Hooray, Hosaywood!

By Joy Fang

His may not be a household name, but home- grown film-maker Jacen Tan is definitely worth taking note of.

The 28-year-old made a splash in 2004 with his first film, Tak Giu (or Kick Ball, in Hokkien).

That film went viral long before the term "YouTube- ing" was coined.

Tan's second film, Zo Peng (Go Army), went on to win second place at the Panasonic MDA Digital Film Fiesta in 2005. And his third, Zo Gang (Go Work), was screened as part of events in places like Berlin and Budapest.

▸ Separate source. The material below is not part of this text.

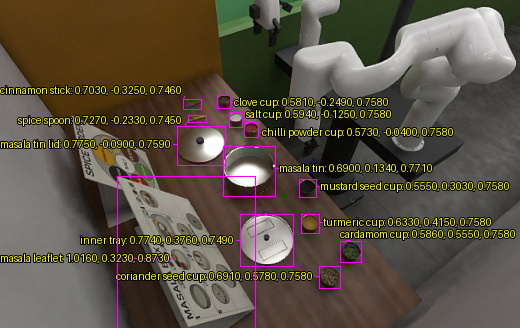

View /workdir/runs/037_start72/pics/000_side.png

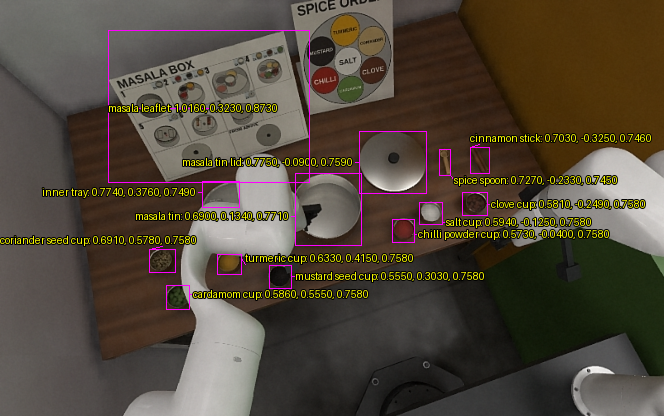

The beauty of Tan's films is that they are unabashedly Singapore-centric. The film-maker is unafraid to present social commentary as tongue-in- cheek sketches and his films have been hailed as engaging, relatable and spot-on.

So, it is high time that Tan - who also works as a videographer and a video editor at Razor TV - rolled out a DVD of all his five short films.

Realeased earlier this month, its cheeky title, Hosaywood, stems from the Hokkien term "hosay", which means "great" or "fantastic".

Tan's films are usually posted on YouTube for free, but the DVD contains gems, such as bloopers and out-takes from every film. These enjoyable clips give insights into how shooting even a simple scene is not as easy as it looks.

You'll also get to hear from Tan himself in his director's notes section, and in a special clip where he interviews himself.

my paper takes a quick look at all the short films. And, by the way, the conclusion we have for the DVD as a whole is: Hosay, ah!


Tan's first film - a 15-minute clip made in 2004 about a trio who meet obstacles while trying to find a soccer field to train in - is decidedly raw.

Shot with a hand-held video camera that was placed on the ground or left on a tripod and with all four actors doubling as crew members, the scenes are one-dimensional and come across as a tad amateurish.

But the film draws you in, thanks to its frank and earnest look at the concerns of Singaporeans on the ground.

In this case, they're griping about the lack of a soccer pitch. It seems like a small problem but, with it, Tan manages to highlight issues like the nation's inability to progress in the international sporting arena.


This 15-minute offering from 2005 is rather serious and quite a deviation from Tan's other works. It tells of the trials of national service, but with an intriguing twist: It is set in an alternate reality where women are the ones who serve while the men go on to pursue their studies. Cue to scenes of women squatting on a rooftop (which might just be the one at the Singapore Press Holdings News Centre) and spouting vulgarities and army lingo. This may be a no-frills film, but its dialogue is spot-on and it provides an interesting look into how national servicemen feel - and what women are missing out on.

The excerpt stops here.